D’ailleurs, le nouveau premier ministre turc, Binali Yildirim, au lendemain du vote pour le « Brexit », n’hésitait pas à faire un pas dans cette direction et à déclarer que la révision de l’accord de l’union douanière, entré en vigueur en 1996, devient indispensable pour la Turquie. En effet, acceptable dans la perspective d’une adhésion pleine, cet accord devient insoutenable quand le statut de candidat devient éternel.

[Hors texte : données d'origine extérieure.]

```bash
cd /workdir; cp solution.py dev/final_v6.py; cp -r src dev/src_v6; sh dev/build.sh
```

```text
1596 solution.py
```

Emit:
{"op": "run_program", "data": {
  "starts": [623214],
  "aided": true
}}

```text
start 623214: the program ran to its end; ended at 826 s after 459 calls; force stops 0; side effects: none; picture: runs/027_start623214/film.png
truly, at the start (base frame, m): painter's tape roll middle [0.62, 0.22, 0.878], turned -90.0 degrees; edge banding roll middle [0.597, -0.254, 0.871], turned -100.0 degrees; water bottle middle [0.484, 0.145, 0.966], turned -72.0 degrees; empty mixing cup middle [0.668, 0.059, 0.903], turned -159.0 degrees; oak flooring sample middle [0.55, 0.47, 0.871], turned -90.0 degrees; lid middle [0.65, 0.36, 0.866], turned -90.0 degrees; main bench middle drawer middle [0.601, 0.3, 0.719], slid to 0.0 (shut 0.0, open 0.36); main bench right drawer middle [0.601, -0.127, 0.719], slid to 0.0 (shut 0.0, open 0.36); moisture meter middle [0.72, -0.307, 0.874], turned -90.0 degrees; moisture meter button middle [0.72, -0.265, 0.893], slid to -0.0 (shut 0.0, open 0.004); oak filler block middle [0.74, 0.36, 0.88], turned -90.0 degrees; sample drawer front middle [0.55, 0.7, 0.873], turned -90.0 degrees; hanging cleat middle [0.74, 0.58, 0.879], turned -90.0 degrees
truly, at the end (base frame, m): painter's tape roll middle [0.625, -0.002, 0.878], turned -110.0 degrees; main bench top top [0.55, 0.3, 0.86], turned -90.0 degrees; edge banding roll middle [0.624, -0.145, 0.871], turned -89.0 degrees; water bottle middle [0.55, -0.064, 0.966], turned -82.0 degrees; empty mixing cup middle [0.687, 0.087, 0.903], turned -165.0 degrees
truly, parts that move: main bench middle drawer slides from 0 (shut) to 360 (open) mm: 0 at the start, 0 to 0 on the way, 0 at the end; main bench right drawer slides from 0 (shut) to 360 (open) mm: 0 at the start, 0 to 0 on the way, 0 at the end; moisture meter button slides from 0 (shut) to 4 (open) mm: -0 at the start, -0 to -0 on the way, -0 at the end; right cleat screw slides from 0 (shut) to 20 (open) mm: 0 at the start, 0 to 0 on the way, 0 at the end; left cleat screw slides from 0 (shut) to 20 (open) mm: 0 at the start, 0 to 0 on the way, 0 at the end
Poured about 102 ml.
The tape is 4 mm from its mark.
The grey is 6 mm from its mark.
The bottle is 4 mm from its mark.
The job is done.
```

Reste la question de la démocratisation et de l’établissement de l’Etat de droit, que le processus d’adhésion était censé encourager. Un partenariat sur mesure pour le Royaume-Uni concrétisera probablement l’idéal de marché commun. Mais nous avons vu que le marché n’est pas à lui seul suffisant pour assurer la démocratie, garantir les libertés et les droits fondamentaux et établir l’Etat de droit.

Avec le « Brexit », les chances de la Turquie de faire partie, avec le Royaume-Uni, du second cercle de l’Union, ont sensiblement augmenté. Mais, dans le même temps, les risques d’aggravation de la dérive autoritaire et d’approfondissement des crises identitaires du régime se sont renforcés. A moins que l’on ne définisse autrement que par le marché ce second cercle. Et, dans ce cas, pourquoi les Britanniques accepteraient-ils d’en faire partie ?

Par Ahmet Insel, politologue et chef du département économie à l’université de Galatasaray, à Istanbul. Il est l’auteur de La Nouvelle Turquie d’Erdogan. Du rêve démocratique à la dérive autoritaire, La Découverte, 2015.